For an immediate planting season we have to top it all off with healthy dark rich soil with lots of humus for the plants to thrive the same season.
Lasagna garden
The easiest way to recycle lawn clippings, food scraps (no fats, meat and bones), pruning debris and cardboard/paper waste, is by layering these common recourses. As such we can give back to the earth, while we see the energy arise back in form of new food instead of going to the city provided garbage system. Safe money on your green bin as well as on your blue one! There is no limit to the form and shape of a lasagna garden and it can be use to fill more shallow structural built garden beds. A cardboard layer on the bottom helps to wick moisture from the ground up needing less or no irrigation, dependent on location. With twigs in-between the layers we ensure good aeration so the entire system does not get waterlogged and dies causing stagnation in the osmotic process. Because of this, the lasagna concept is not ideal for Wicking bed, rain garden or in low spots.
Straw bale growing
Easy; take a straw bale and go plant away. Straws have usually a good carbon nitrogen ration, alfalfa straw has a carbon nitrogen ratio of 25:1, ideal for the plants to derive nutrients and microbial bacterial and fungal decay to take place.
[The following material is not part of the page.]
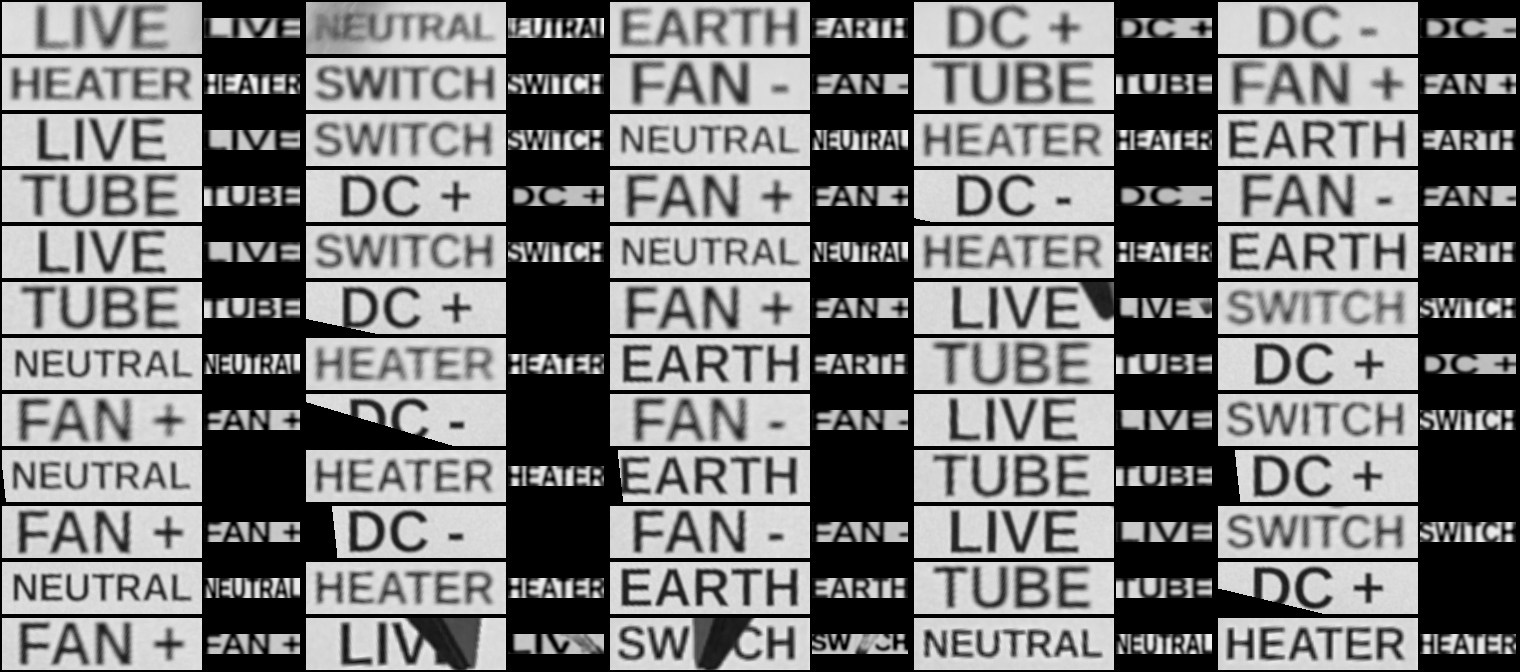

The only draw back is the rapid decay attracting unbeneficial microbes and fungi and as such insects and pests. Straw bale growing is a good option for seasonal growing with in your zone zero, one and two around your house and then to be distributed for further decay onto the outer layer of your zone plan; To Feed back into the soil, secondarily enriching other areas to become fertile. Decay can be slowed down by inoculation with edible mushrooms such as Oyster mushrooms and provide a secondary harvest in fall and spring.
Native ways of growing
Native American developed a way of growing their crops by imitating nature. Through observation they realized that salmon from bears, smaller sea creature eaten by birds and other larger animal eaten by wolfs, bob cats or coyotes and the carcasses the animals leave behind were dragged onto land and scattered onto the close by environment. The covering of falling debis helped the left over feasts to be integrated into the cycle of decay at a lot faste rate than laying out in the open. Native American would, because of this observation use their carcasses and as well feed it back to the soil underground, in before unfertile soil This was enriching chosen areas slowly over time with very sustainable outcomes. In a garden we can spot plant our bone and vegetable stock left overs or fish carcasses in areas we realize nutrients may be lacking into a deeper layer of soil, so wild life can not smell and access it.
Huegel Kultur
Huegel culture is an ancient German growing concept, meaning mount culture; Where woods of different ages and sizes are layered with fresh cut shrubs, grass clippings, and green debris. All is mounted up to the preferred height and covered in wood chips. The more old dark and rotten the wood in the belly of the huegel, the faster we stabilize the entirety of the mount. Water logged and old wood, it being closer to the humus stage, and as such stabilizing the fluctuation in carbon nitrogen ratio faster, giving off nutrient more stable continuous than fluctuating soil. The older the huegel culture gets the bette the soil becomes. The greatest benefit is the self containing water supply that fills up every time it rains. The older the wood gets the more water it is able to store.
The concept of a huegel culture is most versatile and can be applied to almost any grow operation to fill any type of structure built grow bed mentioned before. There is no real limits to the application possibilities for shape and size of operation you are planning on.